After COVID test kit delays, Danbury area leaders pivot
Danbury area residents woke up to disappointing news Thursday after the state informed local leaders of the indefinite delay of 500,000 at-home COVID-19 test kits promised earlier this week.
And towns quickly began to pivot from their distribution plans. They canceled drivethrus, told local volunteers to stand by, and have asked anxious residents for patience.
On Monday, Gov. Ned Lamont sent mayors and first selectmen across Connecticut scrambling to pull together mass distribution plans for thousands of at-home kits, only to inform them Wednesday night that the kits would not be arriving on time.
The state initially cited supply chain delays, before clarifying that the agreement with their supplier had actually fallen through during a press briefing Thursday night.
Lamont said the state was still working to deliver tests to municipalities, but added that in hindsight, they should have initially told municipalities “off record” about the purchase order.
“I think we got a little ahead of ourselves, to tell you the truth,” he said.
Leaders were only told on a
call Wednesday night that the kits, which were supposed to be loaded onto an airplane headed for Connecticut last night, were still sitting in Los Angeles. This news was followed up by what one first selectman characterized as a “vague” 8 a.m. email Thursday saying the kits still had not shipped.
Despite the delay, Danbury officials said they’re still ready to hand out kits at Western Connecticut State University’s Westside campus as soon as they arrive. The city saw 558 cases just last week, according to state data.
“We’re ready once the product comes,” said Matthew Cassavechia, emergency management director. “We have a team ready to go get the product and be able to distribute it very quickly and in a safe, efficient manner.”
Pivoting after an indefinite delay
Some leaders were more frustrated by the delayed testing announcement than others.
New Milford has decided to hold off on new plans until the tests are actually loaded into trucks and headed for town. Initially, the town planned to begin a drive-thru distribution on Thursday. The town had already filled up every time slot a couple hours after posting it online. On Wednesday night, Mayor Pete Bass and Health Director Lisa Morrissey began sending out emails letting residents know their appointments have been canceled for now.
“We’re going to be reassessing it as soon as we make sure we actually have those test kits in our hands,” Mayor Pete Bass said. “I just kind of wish that they didn’t rush this.”
Bass added that he wished the state had only alerted leaders once the kits were ready and waiting at Bradley Airport.
“A lot of the municipalities really scaled up and were working hard because they wanted us to get them out before New Years,” he said.

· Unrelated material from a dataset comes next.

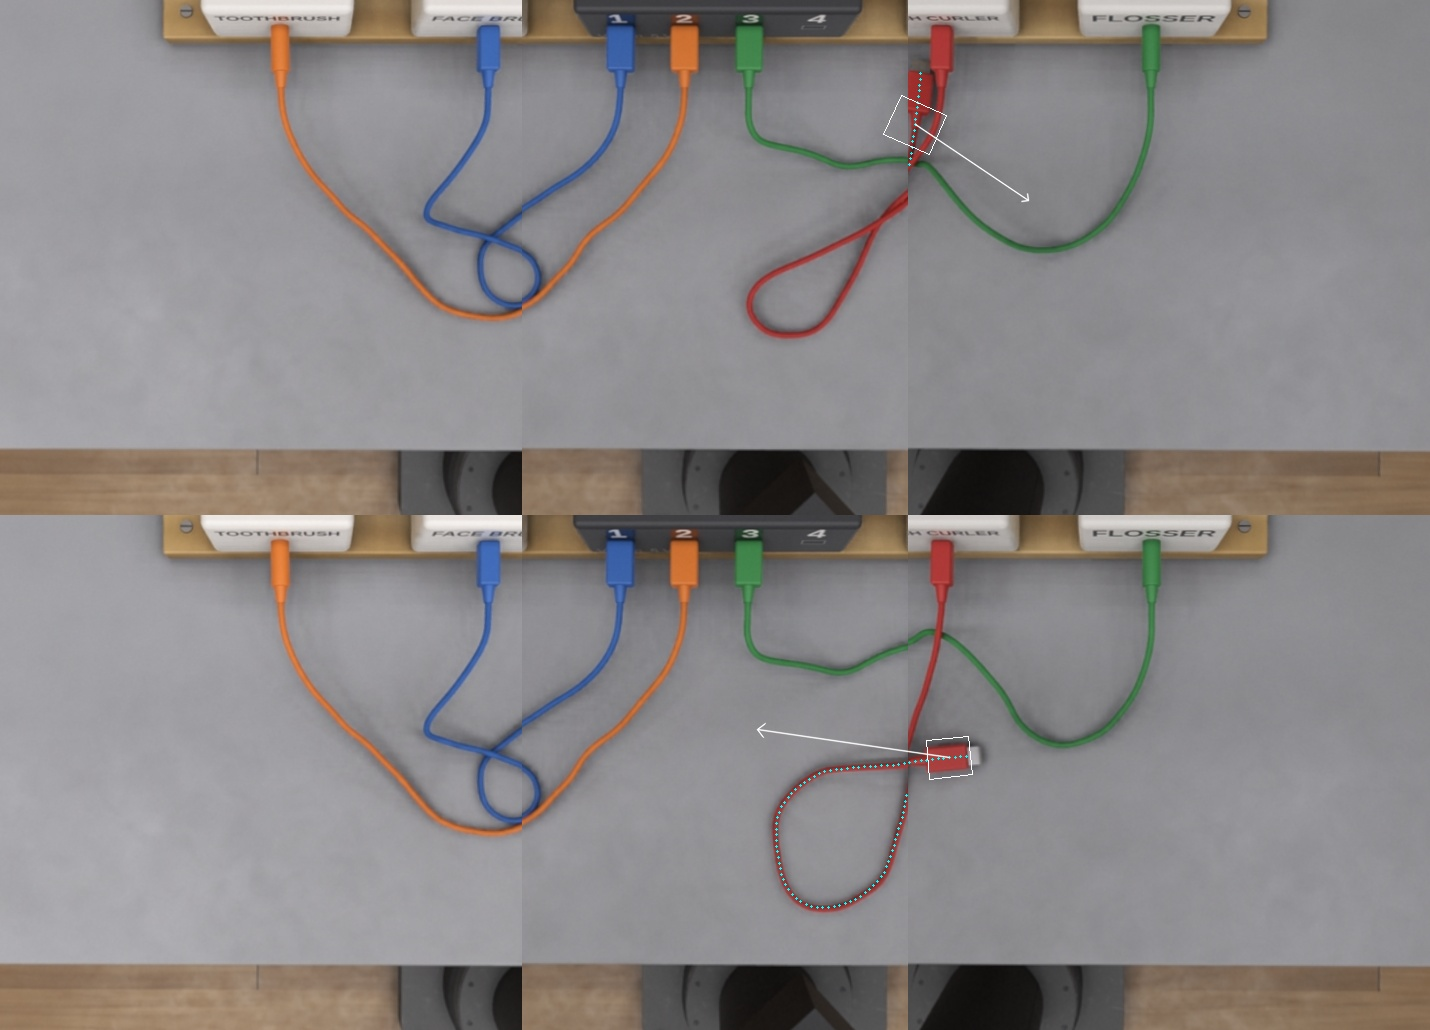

Brookfield First Selectman Tara Carr echoed Bass’s frustration with regards to the time and effort that went into plans that are now being changed and altered.
“It’s been tough because it’s a holiday and we’re asking for volunteers,” she explained.
Brookfield hit a COVID case rate of 99.7 cases per 100,000 residents Thursday— the second highest case rate in the Danbury area behind Ridgefield.
Carr said it was unfortunate that there wouldn’t be enough test kits to equitably distribute them to her residents once they arrive. Brookfield is expected to get 2,250 kits with two tests per kit.
“In a town of 17,500 people, it’s not even scraping the surface,” she said the town’s allotment.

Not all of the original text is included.